「かたり」で伝えたい野球の魅力とは 山田雅人が尊敬と誇りを持って臨む「挑戦」
タレント山田雅人が球史に残る名場面をマイク1本でリアルに再現
スポーツ史に残る名場面や著名人の足跡を、マイク1本でリアルに再現する人がいる。タレントとして活躍する山田雅人だ。「かたりの世界」と名付けられた舞台公演シリーズは今、山田にとってライフワークとも呼べるオリジナル芸となった。
2009年から始まった「かたりの世界」。数あるレパートリーの中でも群を抜いて多いテーマが「野球」だ。最初の作品となったのは、阪神の大打者・掛布雅之氏と巨人のエース投手・江川卓氏の名勝負を描いた「江川対掛布」。以来、「稲尾和久、江夏の21球、天覧試合、松井秀喜……全部あるレパートリーの半分、50くらいは野球ですね」と積み重ねた。
単に名場面の様子を伝えるだけではない。当事者はもちろん、その場に居合わせた関係者、家族らを一人ひとり丁寧に取材。いろいろな角度から見た“証言”を集めることで、名場面が生まれた背景には何があったのか、どうして名場面となったのか、実際にはわずか数分だった事象が厚みと深みと奥行きを持った、表情豊かなドラマに姿を変える。
題材となるのは「僕が感動した人を作ります」。そこから本人に制作の許可を得て、様々な人物に取材を重ねていく。すでに他界した人物をテーマとする時は、遺族の了承を得てから制作。「最低でも1か月はかかります」という大仕事だが、「一人の人生を語るんですから、そこまでするのは当然だと思うんですよ。そうでなければ失礼。僕は野球はあまり上手くないので、あるのはリスペクトの想いだけです」と真摯に取り組む。
例えば、「沢村栄治物語」を作った時のこと。すでに故人となった球界の大エースに直接話を聞くことはできず、徹底的に周辺取材をした。

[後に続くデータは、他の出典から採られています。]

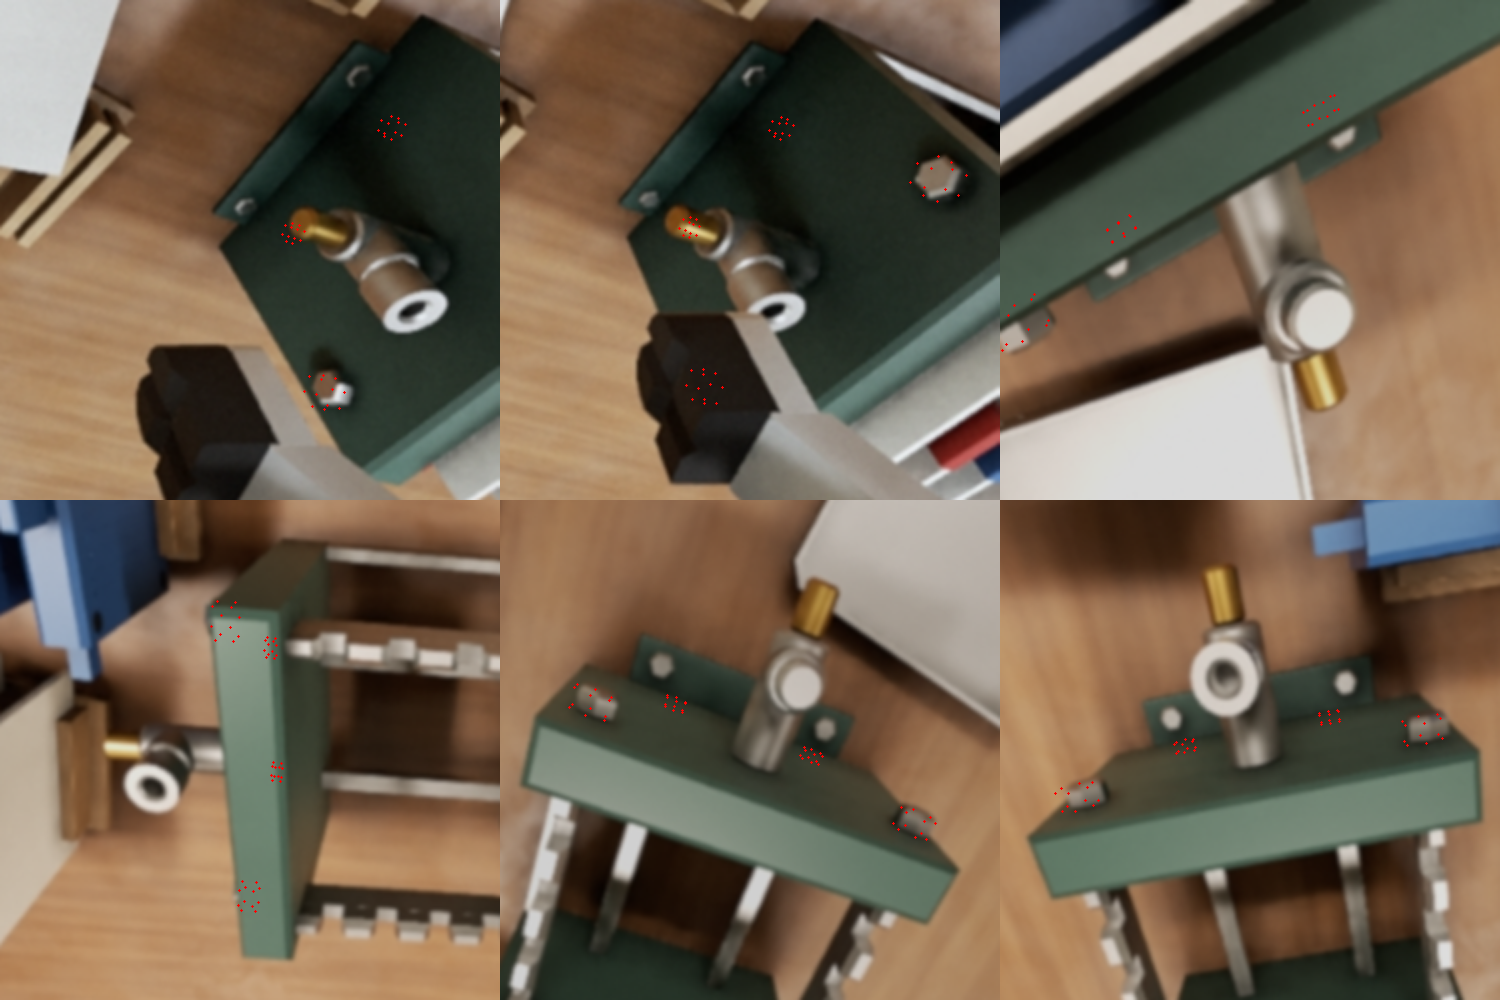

「沢村栄治さんとか、戦争でお亡くなりになった野球選手の話も作っています。なぜ作るようになったかというと、今の子どもたちは『沢村賞』は知っていても、沢村栄治さんを知らないんですね。僕は愕然としました。これは沢村さんはどういう人物だったのか、どういう投手だったのか、子どもたちに伝えていかないと思い、『沢村栄治物語』を作りました。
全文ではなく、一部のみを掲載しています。